The advantage of the hardware approach is that it is almost free (for the “hit” case), since it uses the constant support of virtual memory in the CPU to detect misses, but the advantage is portable and allows you to precisely control the size of the granules, etc.
You can combine these approaches, make a lazy approach that does not use a bitmap, and you don’t even need a dense array: just select the sparse array with mmap as PROT_NONE , so you are mistaken when reading from an unallocated page in the sparse array. You will catch the error and select the page in the sparse array with a sentinel value indicating "no" for each element.
This is the fastest of all for the "hot" case: you no longer need any verification ... && dense[sparse[i]] == i .
Disadvantages:
- Your code really is not portable, because you need to implement error handling logic, which usually depends on the platform.

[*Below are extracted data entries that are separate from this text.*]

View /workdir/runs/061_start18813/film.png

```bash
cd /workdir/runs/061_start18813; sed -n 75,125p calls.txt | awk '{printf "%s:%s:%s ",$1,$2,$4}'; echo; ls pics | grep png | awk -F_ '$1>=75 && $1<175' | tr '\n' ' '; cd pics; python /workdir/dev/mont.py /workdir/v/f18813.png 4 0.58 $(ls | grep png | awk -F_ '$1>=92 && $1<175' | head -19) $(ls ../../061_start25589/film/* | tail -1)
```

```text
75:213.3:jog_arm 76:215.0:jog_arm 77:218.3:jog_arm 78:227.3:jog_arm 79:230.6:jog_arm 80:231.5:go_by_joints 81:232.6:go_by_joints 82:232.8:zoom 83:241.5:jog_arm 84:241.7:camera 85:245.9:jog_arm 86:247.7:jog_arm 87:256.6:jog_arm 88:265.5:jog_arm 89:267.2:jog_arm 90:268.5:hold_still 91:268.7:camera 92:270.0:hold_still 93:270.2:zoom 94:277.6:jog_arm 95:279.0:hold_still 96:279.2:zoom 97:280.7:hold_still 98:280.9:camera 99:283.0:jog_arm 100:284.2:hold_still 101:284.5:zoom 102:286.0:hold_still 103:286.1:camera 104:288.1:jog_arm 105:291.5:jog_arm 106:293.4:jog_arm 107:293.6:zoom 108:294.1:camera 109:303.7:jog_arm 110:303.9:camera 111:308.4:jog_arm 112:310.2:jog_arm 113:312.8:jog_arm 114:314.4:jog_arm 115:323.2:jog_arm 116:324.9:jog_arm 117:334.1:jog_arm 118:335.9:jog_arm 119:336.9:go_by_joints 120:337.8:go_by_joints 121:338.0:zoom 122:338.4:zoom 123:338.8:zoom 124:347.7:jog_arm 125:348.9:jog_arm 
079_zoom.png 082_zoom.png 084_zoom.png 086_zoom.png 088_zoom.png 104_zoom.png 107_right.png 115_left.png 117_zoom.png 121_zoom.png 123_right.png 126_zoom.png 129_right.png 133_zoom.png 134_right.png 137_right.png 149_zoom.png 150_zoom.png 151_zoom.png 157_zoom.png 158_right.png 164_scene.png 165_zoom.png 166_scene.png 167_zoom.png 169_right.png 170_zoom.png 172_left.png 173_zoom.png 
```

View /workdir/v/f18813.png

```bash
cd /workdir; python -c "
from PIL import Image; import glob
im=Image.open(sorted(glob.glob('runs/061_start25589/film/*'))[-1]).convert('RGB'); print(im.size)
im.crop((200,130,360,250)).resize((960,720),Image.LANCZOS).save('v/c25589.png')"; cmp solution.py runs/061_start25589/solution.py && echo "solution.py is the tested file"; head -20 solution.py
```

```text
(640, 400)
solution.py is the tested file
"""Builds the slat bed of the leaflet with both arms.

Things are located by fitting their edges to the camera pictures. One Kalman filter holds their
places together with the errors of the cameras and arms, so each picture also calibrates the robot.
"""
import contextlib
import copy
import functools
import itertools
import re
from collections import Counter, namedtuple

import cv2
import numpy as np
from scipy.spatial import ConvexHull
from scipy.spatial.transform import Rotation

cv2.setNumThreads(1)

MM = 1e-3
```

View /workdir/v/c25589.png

- You cannot control the size of the granule: it must be at the level of detail on the page (or several or several). If your set is very sparse (say, less than 1 out of 4096 occupied elements) and evenly distributed, you end up paying the high initialization cost, since you need to handle the error and initialize a full page of values ​​for each element.
- Miss (i.e. without inserting access to installed elements that do not exist) either needs to select the page even if there are no elements in this range, or it will be very slow (with an error) every time.
1 This implementation does not have a “range check” MAX_ELEM is, it does not check whether i MAX_ELEM — depending on your use case, you can check this. My implementation used the template parameter for MAX_ELEM , which could lead to slightly faster code, but also more bloated, and you would do anything to just make the maximum size a member of the class.
2 Indeed, the only requirement is that you use something that calls calloc under the covers or performs equivalent zero-fill optimization, but based on my tests, are more idiomatic C ++ approaches like new int[size]() just do the highlighting, and then memset . gcc optimizes malloc and then memset in calloc , but this is not useful if you avoid using C routines anyway!
3 Similarly, you will need 1 extra bit to track every 128 bits of the sparse array.